Появляется реальная возможность положить конец малопродуктивным научным спорам по целому ряду гражданско-правовых проблем, в том числе связанным с уже упомянутой теорией хозяйственного права. Как известно, этой идее-долгожительнице суждено было всегда находить себе сторонников среди цивилистов самых разных поколений. Факт ее присутствия во всех дискуссиях, которые постоянно велись по этому вопросу, невозможно объяснить слабостью выдвигавшихся против нее аргументов. Напротив, доводы ее многочисленных критиков всегда выглядели вполне убедительно. Причина скрывалась в другом. Приверженцам единства гражданского права никогда, в сущности, не удавалось создать непротиворечивую с логической точки зрения концепцию предмета правового регулирования в этой области. Организация взаимосвязей внутри государственного сектора экономики в советский период никак не могла уложиться в рамки юридических институтов, сложившихся совсем в иных условиях, т. е. на основе развитых рыночных форм товарно-денежных отношений. Это объективное несоответствие юридической формы л ее конкретного материально-правового наполнения вело к постепенному расчленению гражданского права на массивы нормативных актов, очень слабо соединенных между собой в содержательном смысле. Подобное положение как раз и служило источником появления в советской цивилистике многочисленных идей, пытавшихся преодолеть указанную внутреннюю несогласованность различных элементов одной системы. Понятно, что в условиях, когда многие экономические отношения в стране давно утратили свой специфически стоимостной характер, найти удовлетворительное решение данной задачи было совершенно невозможно. В такой же мере было невозможно, не впадая в противоречия, обосновать единый подход к нормированию государством всего комплекса социальных связей, складывающихся в области производства и распределения разного рода материальных благ.

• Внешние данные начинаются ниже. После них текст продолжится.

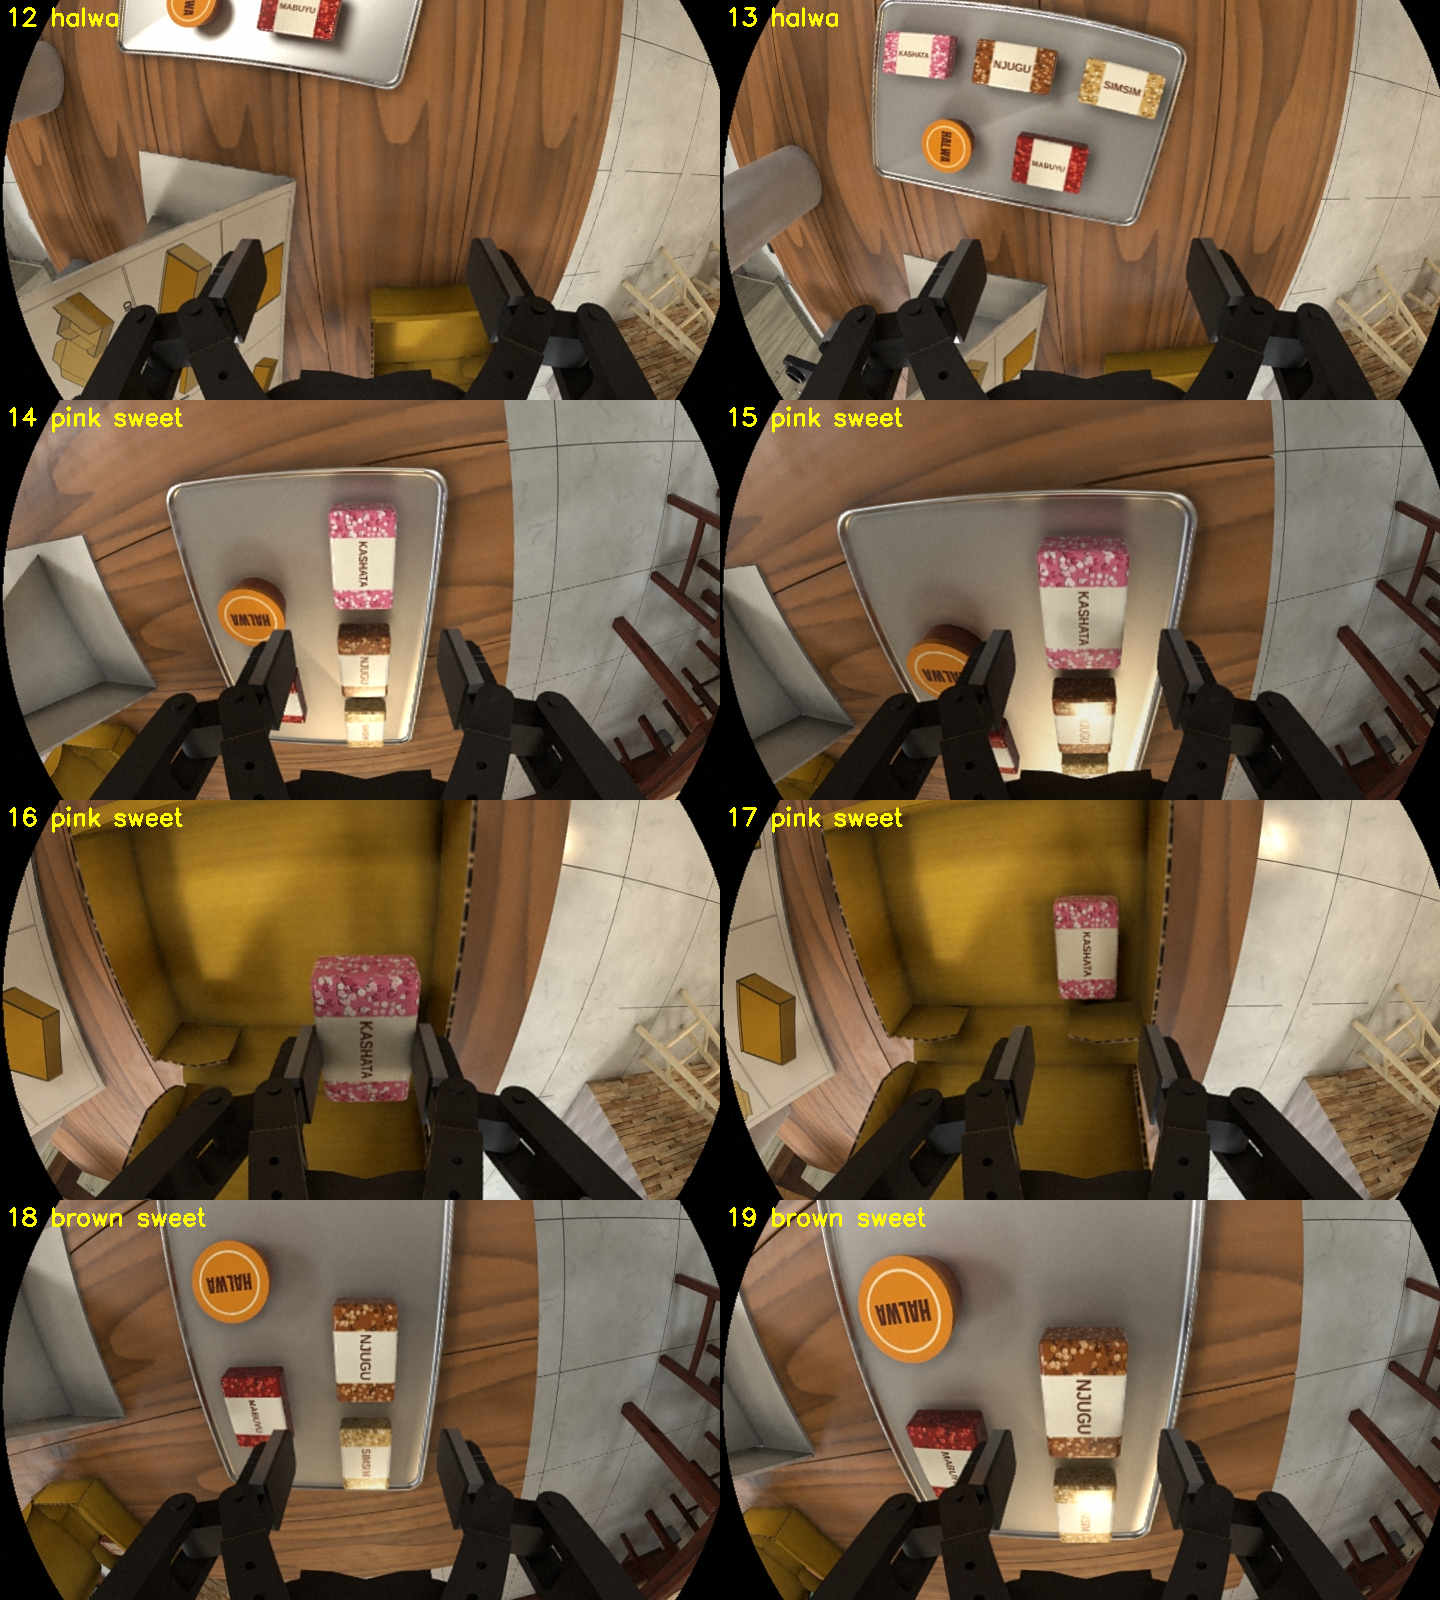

Только возвращение к началам рыночного хозяйства позволит достигнуть на качественно новом историческом этапе определенного синтеза гражданского права. Для этого необходимо очистить его от чуждых политических деклараций, которыми всегда изобиловали его нормы, привести содержание этой отрасли в соответствие с опытом цивилизации и таким образом наполнить новым смыслом принцип единства гражданско-правового регулирования общественных отношений. Разумеется, подобные реформы не могут развиваться сами по себе, в отрыве от происходящих в государстве экономических и политических процессов. Их зависимый характер в этом плане вполне очевиден. Преобразование не только экономики, но и политической и социальной жизни в немалой степени обусловлено тем, насколько эффективным будет создаваемый сейчас юридический механизм. А этот механизм должен служить прежде всего интересам человека, первым условием общественной свободы которого выступает его экономическая свобода.